Senator for South Australia
- In office 10 October 1944 – 27 September 1946
- Preceded by: Oliver Uppill
- Succeeded by: Fred Beerworth
- In office 22 February 1950 – 30 June 1968

Personal details
- Born: 16 September 1893 Oakbank, South Australia
- Died: 21 December 1977 (aged 84) Daw Park, South Australia
- Party: Liberal

Military service
- Allegiance: Australia
- Branch/service: Australian Imperial Force Second Australian Imperial Force
- Years of service: 1915–1919 1941–1942
- Rank: Major
- Unit: 18th Battery, 6th Field Artillery (1915–19) 13th Field Regiment (1941–42)
- Battles/wars: First World War Western Front; ; Second World War South West Pacific theatre; ;
- Awards: Military Cross Distinguished Conduct Medal Military Medal

= Ted Mattner =

Australian politician and soldier

Edward William Mattner, (16 September 1893 – 21 December 1977) was an Australian politician and soldier who served as a Senator for South Australia from 1944 to 1946 and 1950 to 1968. He was president of the Senate from 1951 to 1953.

==Early life==
Mattner was born on 16 September 1893 in Oakbank, South Australia. He was the third of four children born to Emily Louisa (née Hocking) and William Charles Mattner. His father was a gardener who later took up farming.
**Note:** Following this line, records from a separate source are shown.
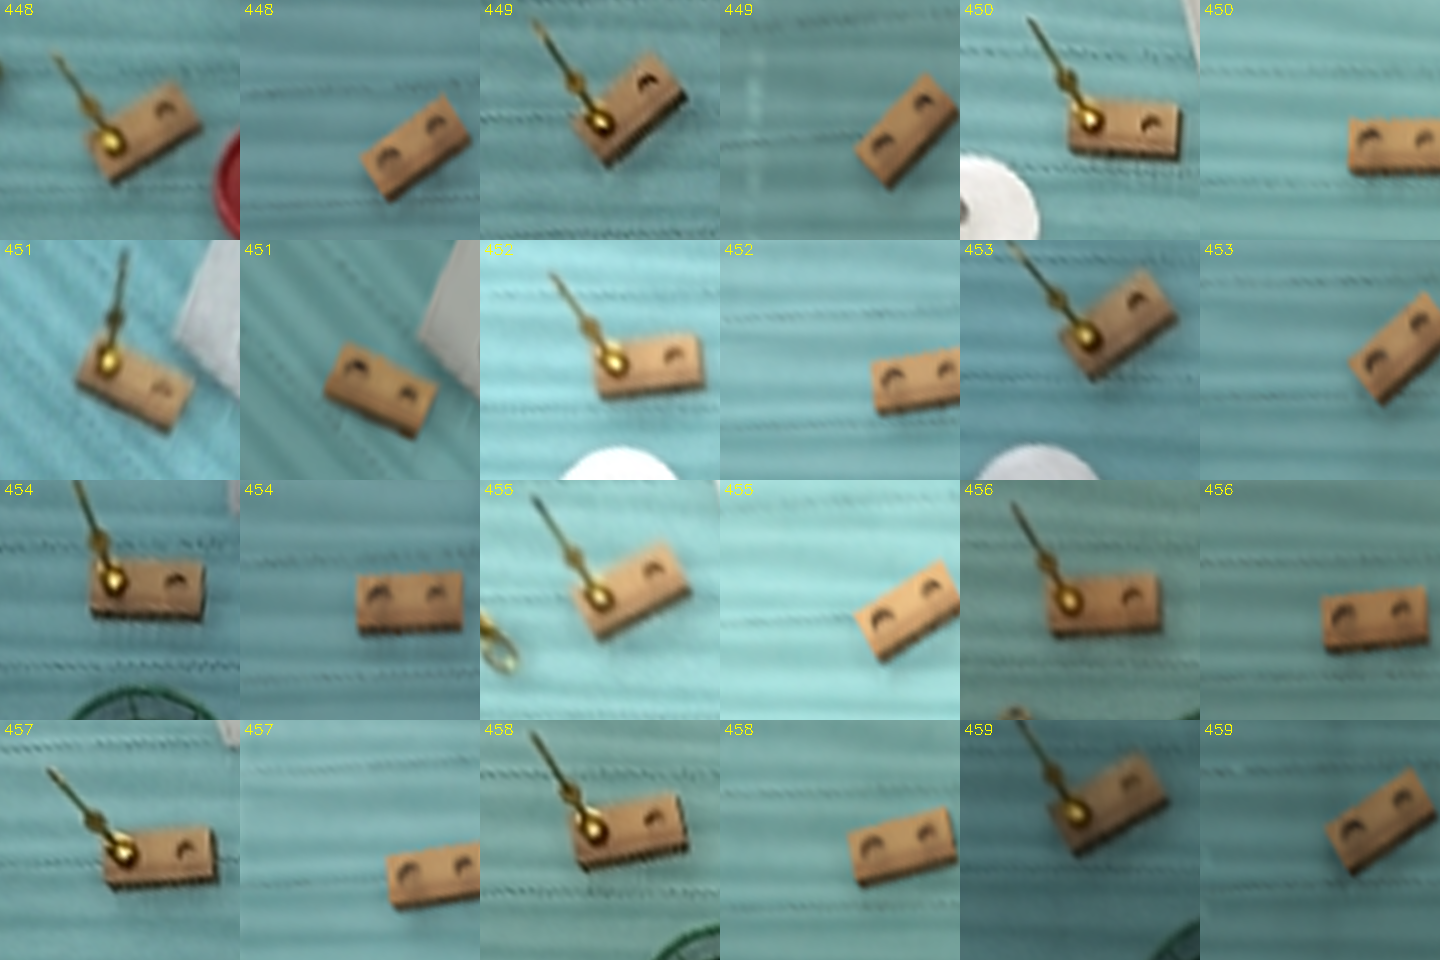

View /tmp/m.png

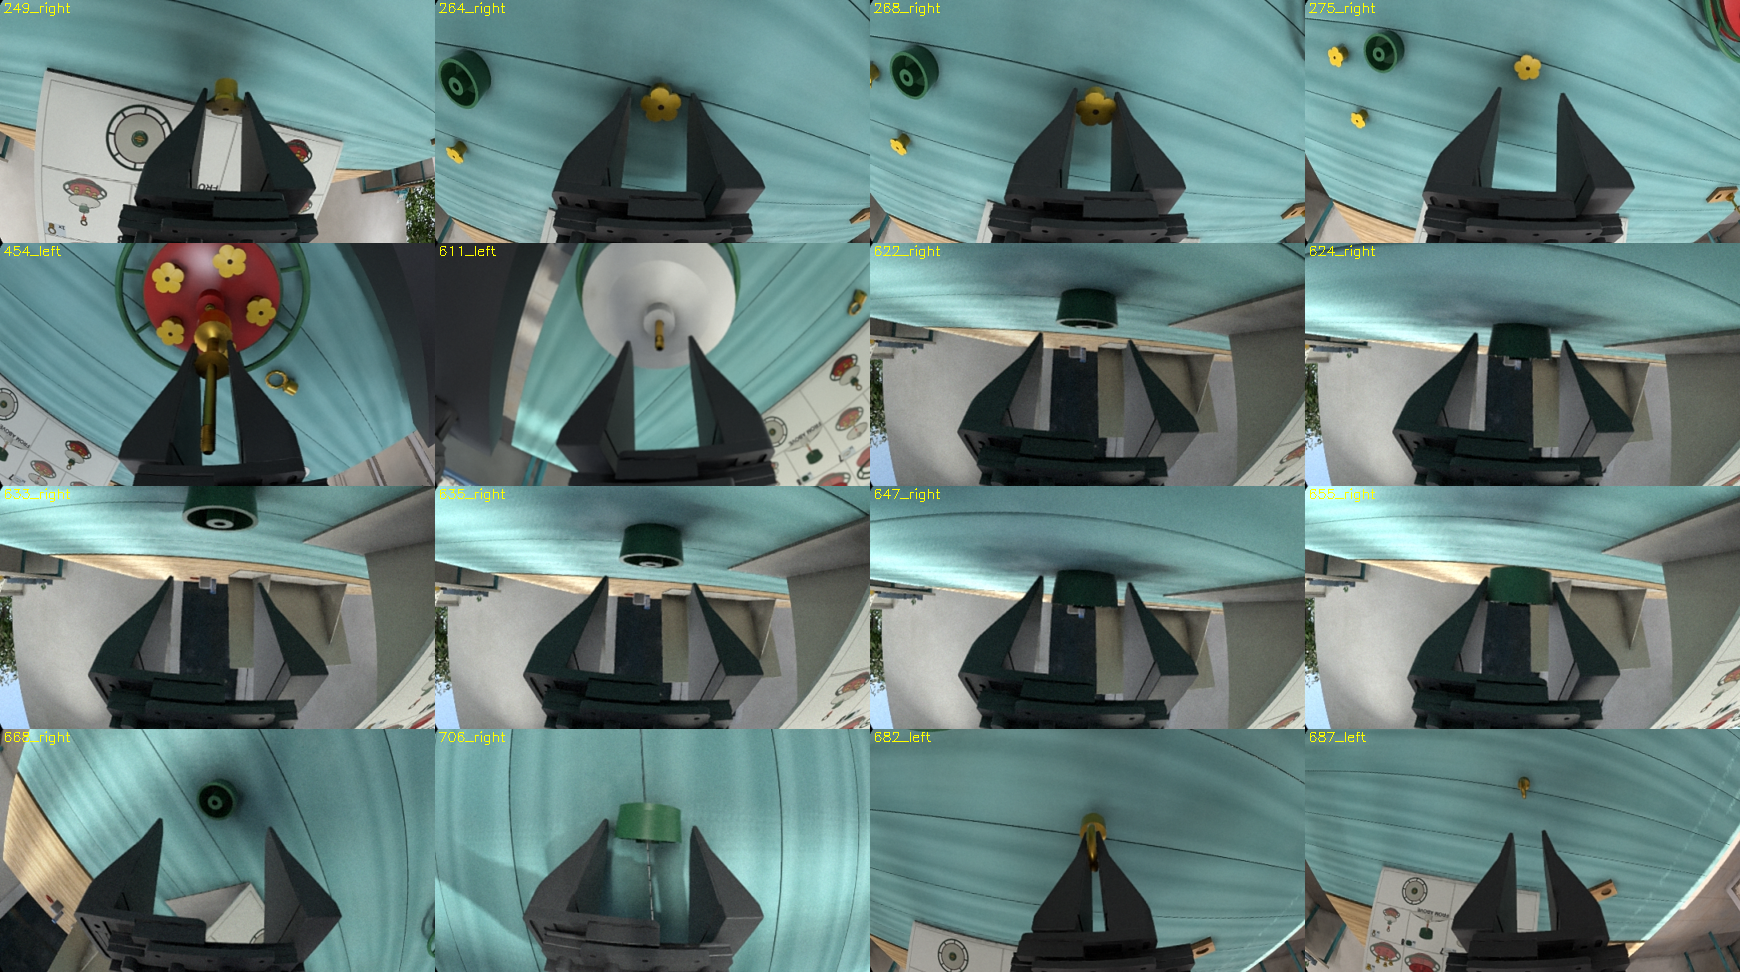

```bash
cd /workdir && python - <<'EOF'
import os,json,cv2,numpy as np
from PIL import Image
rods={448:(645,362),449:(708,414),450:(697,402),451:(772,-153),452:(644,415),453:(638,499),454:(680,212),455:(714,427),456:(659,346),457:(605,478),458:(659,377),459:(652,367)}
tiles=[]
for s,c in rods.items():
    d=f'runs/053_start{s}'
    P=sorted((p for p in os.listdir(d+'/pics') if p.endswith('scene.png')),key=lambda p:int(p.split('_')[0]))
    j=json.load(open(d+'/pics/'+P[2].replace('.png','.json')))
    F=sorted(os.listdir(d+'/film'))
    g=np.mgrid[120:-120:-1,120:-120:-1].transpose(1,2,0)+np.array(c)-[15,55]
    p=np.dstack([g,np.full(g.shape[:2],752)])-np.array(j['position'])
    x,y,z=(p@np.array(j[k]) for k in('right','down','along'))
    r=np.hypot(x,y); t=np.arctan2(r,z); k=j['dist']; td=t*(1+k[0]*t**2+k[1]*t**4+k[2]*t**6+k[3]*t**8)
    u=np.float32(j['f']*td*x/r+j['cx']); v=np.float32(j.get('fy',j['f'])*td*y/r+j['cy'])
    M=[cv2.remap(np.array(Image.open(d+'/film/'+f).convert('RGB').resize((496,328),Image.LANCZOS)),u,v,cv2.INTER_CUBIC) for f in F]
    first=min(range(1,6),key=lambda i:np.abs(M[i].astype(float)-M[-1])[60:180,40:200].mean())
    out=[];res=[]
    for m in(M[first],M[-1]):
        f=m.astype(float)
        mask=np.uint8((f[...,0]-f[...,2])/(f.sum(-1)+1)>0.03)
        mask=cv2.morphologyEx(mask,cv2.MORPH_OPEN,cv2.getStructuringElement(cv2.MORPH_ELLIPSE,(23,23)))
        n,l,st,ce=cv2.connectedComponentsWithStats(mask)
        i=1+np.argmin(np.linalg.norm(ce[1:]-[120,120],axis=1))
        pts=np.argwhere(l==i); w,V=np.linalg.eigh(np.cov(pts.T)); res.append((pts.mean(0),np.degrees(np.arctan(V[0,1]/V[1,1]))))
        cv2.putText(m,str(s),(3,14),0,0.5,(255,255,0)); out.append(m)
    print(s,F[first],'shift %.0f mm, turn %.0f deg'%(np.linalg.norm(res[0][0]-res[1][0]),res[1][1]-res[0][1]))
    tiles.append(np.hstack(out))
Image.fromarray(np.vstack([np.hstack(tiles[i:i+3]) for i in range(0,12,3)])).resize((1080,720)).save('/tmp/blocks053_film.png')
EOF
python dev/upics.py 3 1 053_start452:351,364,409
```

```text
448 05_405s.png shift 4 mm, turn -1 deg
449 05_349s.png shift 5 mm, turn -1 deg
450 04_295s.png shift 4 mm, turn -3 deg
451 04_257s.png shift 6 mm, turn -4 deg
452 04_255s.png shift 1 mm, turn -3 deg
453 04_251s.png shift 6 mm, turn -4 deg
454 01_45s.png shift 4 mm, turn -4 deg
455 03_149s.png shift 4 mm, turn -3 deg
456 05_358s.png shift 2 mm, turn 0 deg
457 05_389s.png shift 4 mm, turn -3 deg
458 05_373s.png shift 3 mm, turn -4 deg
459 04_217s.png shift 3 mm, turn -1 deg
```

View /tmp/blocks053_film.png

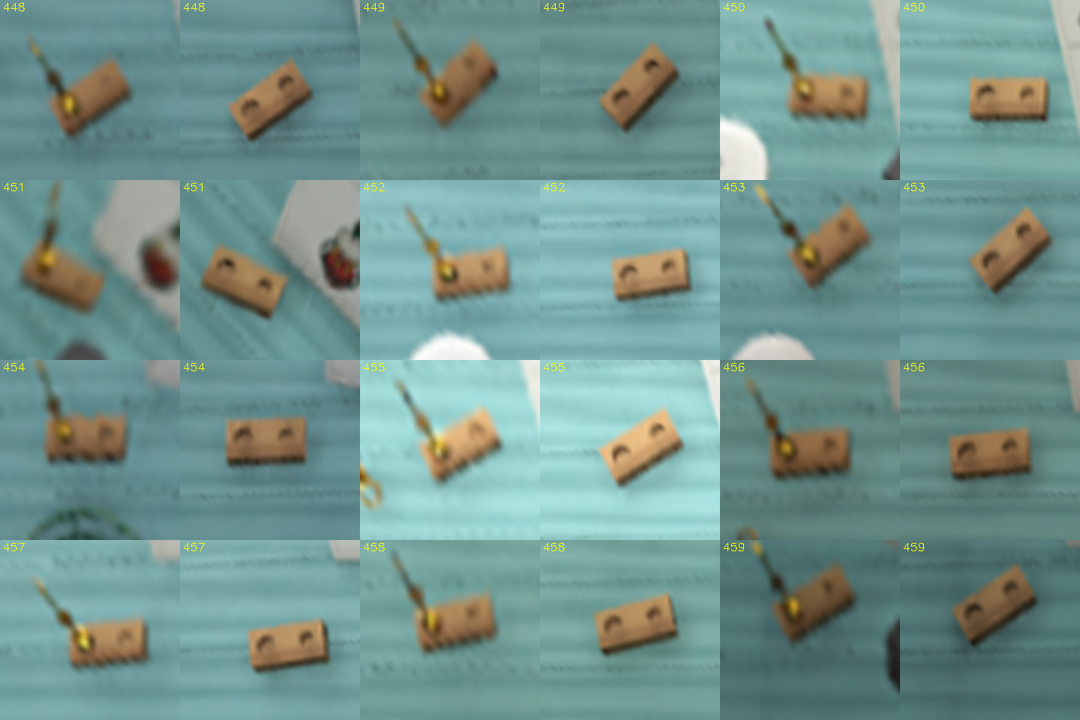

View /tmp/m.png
Matter was raised in Oakbank and attended the local state school, becoming a pupil-teacher at the age of 14. He later attended Adelaide High School from 1910 to 1912 and then in 1914 enrolled at the Teachers' Training College in Adelaide. Before enrolling in the military he worked as an assistant teacher at Uraidla, Parkside and Kadina.

==Military service==
Mattner enlisted in the Australian Imperial Force (AIF) in September 1915. He was sent to the Western Front in March 1916 as a gunner in the 18th Battery, 6th Field Artillery Brigade. He was awarded the Military Medal for his role in an action at Ploegsteert Wood in June 1917, where he "braved enemy shells and exploding ammunition to extinguish fires in the brigade's gun-pits".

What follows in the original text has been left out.